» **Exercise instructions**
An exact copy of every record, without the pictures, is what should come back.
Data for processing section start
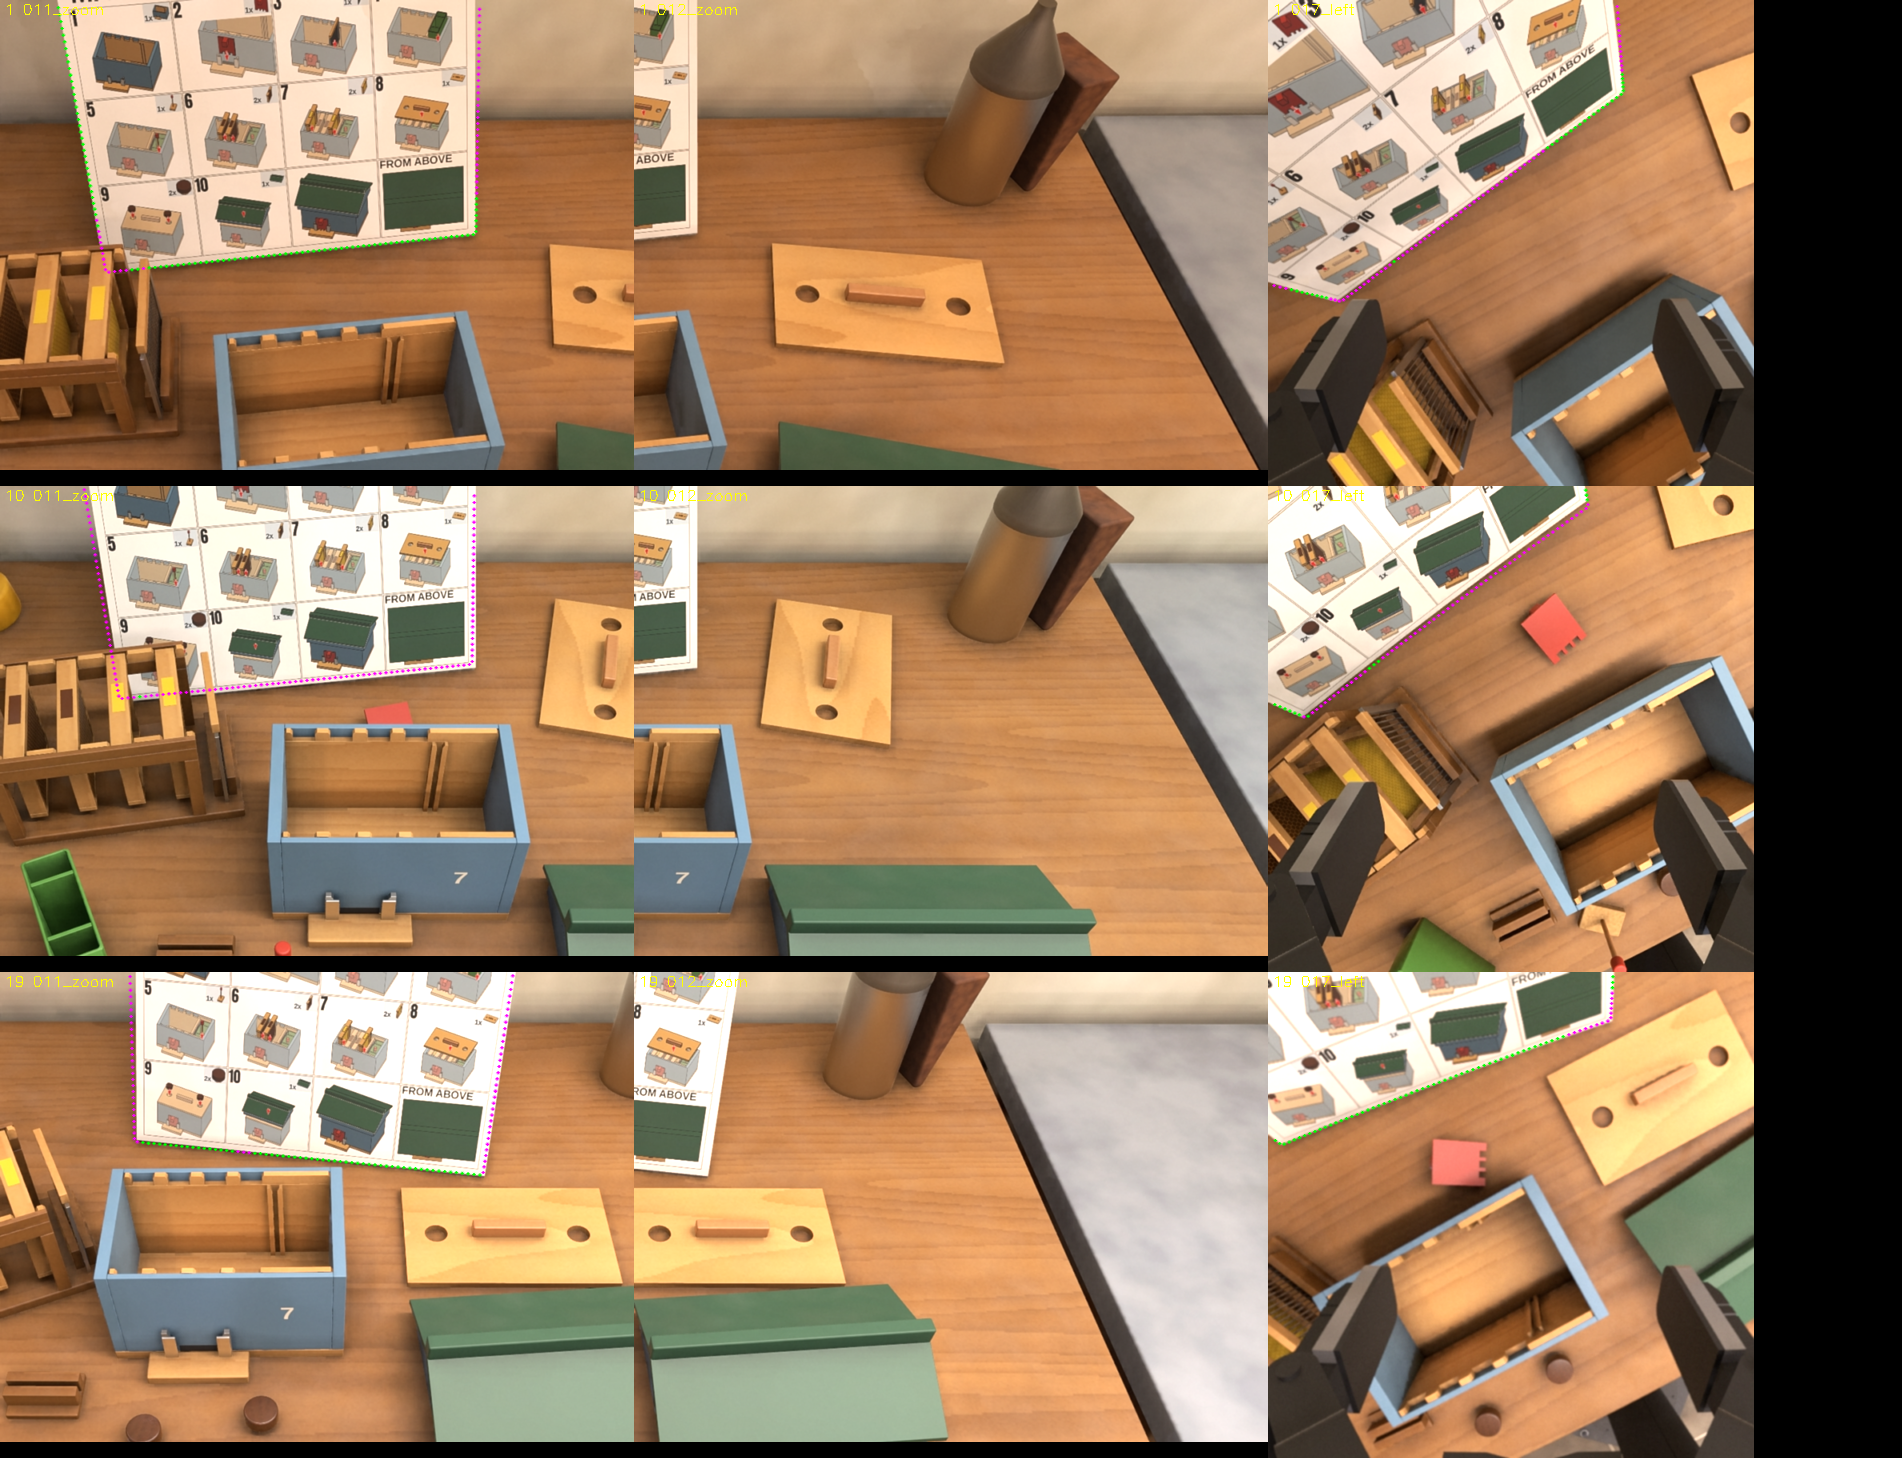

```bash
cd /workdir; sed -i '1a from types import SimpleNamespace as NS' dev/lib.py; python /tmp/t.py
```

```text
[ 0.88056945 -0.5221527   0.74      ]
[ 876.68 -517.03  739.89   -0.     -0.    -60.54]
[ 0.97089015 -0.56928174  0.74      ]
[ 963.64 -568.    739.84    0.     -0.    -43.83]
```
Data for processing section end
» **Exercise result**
```bash
cd /workdir; sed -i '1a from types import SimpleNamespace as NS' dev/lib.py; python /tmp/t.py
```

```text
[ 0.88056945 -0.5221527   0.74      ]
[ 876.68 -517.03  739.89   -0.     -0.    -60.54]
[ 0.97089015 -0.56928174  0.74      ]
[ 963.64 -568.    739.84    0.     -0.    -43.83]
```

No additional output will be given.